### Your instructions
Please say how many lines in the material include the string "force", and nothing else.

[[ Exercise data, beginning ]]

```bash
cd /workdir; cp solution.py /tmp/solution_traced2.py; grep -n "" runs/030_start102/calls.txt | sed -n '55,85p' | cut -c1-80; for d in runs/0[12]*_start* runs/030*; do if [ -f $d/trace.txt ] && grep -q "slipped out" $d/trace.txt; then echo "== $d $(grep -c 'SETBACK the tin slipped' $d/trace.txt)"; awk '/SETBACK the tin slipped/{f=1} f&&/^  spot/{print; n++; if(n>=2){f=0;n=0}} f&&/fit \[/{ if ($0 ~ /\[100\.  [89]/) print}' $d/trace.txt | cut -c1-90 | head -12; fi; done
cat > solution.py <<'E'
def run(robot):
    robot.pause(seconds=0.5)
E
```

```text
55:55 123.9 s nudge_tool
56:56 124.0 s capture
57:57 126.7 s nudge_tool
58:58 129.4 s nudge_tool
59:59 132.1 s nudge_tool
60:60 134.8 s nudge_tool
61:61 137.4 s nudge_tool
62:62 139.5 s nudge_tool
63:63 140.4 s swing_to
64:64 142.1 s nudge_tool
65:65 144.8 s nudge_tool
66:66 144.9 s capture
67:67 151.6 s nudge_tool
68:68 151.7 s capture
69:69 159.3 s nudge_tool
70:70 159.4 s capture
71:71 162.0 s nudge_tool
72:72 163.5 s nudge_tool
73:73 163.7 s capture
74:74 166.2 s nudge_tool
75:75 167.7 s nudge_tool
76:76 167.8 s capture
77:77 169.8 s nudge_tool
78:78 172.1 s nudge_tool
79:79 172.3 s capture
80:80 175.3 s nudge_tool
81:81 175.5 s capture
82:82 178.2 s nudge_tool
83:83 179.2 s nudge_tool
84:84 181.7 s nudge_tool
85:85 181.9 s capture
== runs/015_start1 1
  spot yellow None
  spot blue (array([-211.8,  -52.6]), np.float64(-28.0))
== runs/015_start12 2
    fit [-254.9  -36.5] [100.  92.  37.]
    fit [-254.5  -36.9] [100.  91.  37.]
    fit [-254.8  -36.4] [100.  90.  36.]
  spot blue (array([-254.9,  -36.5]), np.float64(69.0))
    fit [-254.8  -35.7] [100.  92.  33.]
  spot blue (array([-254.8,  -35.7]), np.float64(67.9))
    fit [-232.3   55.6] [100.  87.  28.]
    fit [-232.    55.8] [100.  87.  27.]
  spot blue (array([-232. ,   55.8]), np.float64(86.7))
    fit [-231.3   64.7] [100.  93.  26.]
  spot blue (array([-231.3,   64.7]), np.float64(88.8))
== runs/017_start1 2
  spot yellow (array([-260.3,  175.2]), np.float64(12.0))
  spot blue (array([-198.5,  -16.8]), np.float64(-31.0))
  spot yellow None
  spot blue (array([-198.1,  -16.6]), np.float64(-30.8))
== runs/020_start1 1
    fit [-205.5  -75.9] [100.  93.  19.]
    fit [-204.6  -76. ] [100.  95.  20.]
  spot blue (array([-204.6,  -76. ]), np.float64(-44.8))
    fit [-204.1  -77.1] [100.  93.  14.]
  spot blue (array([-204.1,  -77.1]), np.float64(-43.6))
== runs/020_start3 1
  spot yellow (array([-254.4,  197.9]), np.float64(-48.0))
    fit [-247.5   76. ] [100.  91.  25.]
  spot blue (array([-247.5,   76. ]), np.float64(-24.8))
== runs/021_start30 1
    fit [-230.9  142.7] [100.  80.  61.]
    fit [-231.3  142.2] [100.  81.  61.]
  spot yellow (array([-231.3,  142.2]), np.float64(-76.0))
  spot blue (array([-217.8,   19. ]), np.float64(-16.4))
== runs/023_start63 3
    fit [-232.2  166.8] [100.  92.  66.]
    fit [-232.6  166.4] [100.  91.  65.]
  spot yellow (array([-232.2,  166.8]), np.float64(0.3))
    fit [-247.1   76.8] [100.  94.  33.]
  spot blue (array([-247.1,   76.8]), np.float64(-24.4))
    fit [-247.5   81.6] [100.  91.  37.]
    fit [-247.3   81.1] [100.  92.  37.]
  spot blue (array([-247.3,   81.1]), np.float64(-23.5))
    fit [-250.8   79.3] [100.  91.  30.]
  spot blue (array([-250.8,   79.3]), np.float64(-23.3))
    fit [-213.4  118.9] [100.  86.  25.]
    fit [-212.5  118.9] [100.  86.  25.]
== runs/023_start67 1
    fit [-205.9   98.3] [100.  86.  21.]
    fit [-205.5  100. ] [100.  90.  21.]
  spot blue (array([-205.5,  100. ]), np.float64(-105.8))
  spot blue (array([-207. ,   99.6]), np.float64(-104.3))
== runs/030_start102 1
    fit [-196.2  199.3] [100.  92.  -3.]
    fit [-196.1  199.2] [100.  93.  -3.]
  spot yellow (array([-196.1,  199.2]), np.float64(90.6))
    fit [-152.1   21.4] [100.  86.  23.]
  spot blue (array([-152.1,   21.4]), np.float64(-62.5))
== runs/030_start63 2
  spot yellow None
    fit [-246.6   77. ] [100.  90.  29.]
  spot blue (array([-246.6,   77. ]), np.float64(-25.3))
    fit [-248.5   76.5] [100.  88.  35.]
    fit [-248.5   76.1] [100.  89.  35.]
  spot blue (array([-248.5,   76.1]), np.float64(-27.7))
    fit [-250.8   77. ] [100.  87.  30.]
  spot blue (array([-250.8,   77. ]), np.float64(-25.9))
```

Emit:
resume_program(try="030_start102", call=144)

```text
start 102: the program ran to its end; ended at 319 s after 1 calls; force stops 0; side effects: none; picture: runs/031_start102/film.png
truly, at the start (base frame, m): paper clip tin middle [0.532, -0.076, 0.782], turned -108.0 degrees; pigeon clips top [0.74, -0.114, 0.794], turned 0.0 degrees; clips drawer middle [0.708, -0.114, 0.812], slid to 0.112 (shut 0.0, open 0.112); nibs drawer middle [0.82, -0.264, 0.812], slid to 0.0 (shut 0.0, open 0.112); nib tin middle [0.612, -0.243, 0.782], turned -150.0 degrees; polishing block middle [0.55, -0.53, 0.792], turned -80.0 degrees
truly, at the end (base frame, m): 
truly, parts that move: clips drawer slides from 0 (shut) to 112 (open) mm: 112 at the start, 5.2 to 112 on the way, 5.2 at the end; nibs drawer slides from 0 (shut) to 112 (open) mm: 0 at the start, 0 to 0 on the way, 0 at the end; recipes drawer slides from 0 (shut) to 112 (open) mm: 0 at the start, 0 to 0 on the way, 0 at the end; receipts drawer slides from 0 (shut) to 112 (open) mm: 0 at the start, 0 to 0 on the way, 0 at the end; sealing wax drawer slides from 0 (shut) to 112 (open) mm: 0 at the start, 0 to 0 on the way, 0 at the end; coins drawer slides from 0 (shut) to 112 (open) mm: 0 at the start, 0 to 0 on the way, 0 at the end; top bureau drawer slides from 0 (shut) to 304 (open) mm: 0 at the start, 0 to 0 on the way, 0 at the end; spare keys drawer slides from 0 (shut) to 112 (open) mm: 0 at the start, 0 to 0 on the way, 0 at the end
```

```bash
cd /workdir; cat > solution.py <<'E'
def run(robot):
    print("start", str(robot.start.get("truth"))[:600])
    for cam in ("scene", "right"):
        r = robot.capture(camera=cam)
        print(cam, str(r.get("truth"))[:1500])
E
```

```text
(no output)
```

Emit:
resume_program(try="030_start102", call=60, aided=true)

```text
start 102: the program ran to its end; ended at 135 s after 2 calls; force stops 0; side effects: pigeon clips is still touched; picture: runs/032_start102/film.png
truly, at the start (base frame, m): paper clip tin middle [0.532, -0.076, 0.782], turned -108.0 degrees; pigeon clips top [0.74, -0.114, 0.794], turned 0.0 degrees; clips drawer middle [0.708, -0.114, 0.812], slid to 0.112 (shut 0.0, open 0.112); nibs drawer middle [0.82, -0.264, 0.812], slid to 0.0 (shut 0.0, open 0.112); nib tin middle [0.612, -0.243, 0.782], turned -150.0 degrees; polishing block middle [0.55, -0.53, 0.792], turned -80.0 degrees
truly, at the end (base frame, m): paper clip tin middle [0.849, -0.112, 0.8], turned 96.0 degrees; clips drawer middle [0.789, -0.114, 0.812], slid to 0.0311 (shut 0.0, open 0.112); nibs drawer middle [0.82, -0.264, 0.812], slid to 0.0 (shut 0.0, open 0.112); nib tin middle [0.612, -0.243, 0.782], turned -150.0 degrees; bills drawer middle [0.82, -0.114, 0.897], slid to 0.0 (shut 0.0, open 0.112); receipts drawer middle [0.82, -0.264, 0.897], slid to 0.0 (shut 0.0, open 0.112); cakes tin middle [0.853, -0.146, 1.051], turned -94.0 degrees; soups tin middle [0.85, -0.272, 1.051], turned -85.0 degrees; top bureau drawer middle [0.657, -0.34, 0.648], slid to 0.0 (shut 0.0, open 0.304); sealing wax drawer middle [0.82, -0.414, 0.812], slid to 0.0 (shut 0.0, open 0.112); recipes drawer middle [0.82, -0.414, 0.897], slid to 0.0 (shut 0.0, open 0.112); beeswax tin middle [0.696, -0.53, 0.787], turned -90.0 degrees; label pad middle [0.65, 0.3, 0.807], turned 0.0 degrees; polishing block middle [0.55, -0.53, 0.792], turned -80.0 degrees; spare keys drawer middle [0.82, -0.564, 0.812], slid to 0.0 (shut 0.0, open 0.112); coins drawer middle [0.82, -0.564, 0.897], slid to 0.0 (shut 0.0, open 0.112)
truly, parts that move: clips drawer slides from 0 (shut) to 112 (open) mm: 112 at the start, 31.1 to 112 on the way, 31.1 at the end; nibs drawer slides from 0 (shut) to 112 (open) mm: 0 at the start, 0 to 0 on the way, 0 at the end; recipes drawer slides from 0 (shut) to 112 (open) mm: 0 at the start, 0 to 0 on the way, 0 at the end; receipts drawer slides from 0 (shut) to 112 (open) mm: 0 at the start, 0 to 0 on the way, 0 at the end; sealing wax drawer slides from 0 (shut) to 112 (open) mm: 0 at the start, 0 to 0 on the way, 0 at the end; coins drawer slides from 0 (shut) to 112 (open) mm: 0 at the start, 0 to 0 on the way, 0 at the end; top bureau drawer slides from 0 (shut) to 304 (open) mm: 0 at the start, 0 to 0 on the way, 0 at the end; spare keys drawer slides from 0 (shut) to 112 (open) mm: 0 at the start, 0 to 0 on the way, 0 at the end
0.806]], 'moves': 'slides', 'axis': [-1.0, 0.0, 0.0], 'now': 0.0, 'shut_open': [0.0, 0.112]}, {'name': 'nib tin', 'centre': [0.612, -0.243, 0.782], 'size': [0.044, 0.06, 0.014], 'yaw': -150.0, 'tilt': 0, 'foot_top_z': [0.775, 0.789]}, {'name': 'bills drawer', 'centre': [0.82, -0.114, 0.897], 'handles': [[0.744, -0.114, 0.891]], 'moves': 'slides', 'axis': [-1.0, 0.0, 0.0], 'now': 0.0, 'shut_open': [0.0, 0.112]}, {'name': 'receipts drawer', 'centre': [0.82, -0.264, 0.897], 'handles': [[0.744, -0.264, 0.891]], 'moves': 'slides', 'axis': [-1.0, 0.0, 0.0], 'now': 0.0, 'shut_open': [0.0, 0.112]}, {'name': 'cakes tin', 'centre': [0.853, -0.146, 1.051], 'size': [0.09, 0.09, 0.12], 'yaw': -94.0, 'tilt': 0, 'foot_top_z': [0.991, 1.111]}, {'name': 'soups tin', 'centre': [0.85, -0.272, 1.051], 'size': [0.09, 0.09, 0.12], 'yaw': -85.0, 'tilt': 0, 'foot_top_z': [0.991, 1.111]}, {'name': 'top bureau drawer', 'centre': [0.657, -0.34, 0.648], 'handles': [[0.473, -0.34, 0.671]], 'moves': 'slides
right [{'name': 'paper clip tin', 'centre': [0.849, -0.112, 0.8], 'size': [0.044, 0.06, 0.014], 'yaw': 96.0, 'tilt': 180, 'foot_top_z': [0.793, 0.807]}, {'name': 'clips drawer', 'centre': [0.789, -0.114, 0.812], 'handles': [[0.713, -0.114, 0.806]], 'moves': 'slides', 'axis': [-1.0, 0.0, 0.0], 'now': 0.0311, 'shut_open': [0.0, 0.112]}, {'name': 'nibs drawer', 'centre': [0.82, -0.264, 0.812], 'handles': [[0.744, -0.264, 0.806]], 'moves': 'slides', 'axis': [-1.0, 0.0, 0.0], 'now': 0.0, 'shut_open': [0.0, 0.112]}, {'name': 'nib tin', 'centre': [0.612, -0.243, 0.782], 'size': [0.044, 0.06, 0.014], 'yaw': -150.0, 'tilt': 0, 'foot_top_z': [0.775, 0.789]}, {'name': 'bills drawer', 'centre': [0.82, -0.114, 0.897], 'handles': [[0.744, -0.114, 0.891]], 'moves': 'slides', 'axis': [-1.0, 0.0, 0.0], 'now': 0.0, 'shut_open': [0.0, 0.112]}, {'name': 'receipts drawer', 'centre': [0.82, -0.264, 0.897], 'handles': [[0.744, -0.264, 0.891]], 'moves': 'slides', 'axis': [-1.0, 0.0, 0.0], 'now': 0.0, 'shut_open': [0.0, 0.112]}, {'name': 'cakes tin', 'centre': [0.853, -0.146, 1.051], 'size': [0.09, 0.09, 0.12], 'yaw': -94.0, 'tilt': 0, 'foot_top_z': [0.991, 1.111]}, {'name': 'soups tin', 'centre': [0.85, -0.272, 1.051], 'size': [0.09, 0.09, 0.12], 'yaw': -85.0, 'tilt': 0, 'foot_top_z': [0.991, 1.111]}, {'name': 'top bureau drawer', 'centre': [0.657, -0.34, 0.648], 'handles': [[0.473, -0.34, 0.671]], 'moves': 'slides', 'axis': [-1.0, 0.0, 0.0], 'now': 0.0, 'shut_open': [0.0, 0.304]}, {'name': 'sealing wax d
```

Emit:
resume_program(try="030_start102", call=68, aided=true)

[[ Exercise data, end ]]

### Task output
2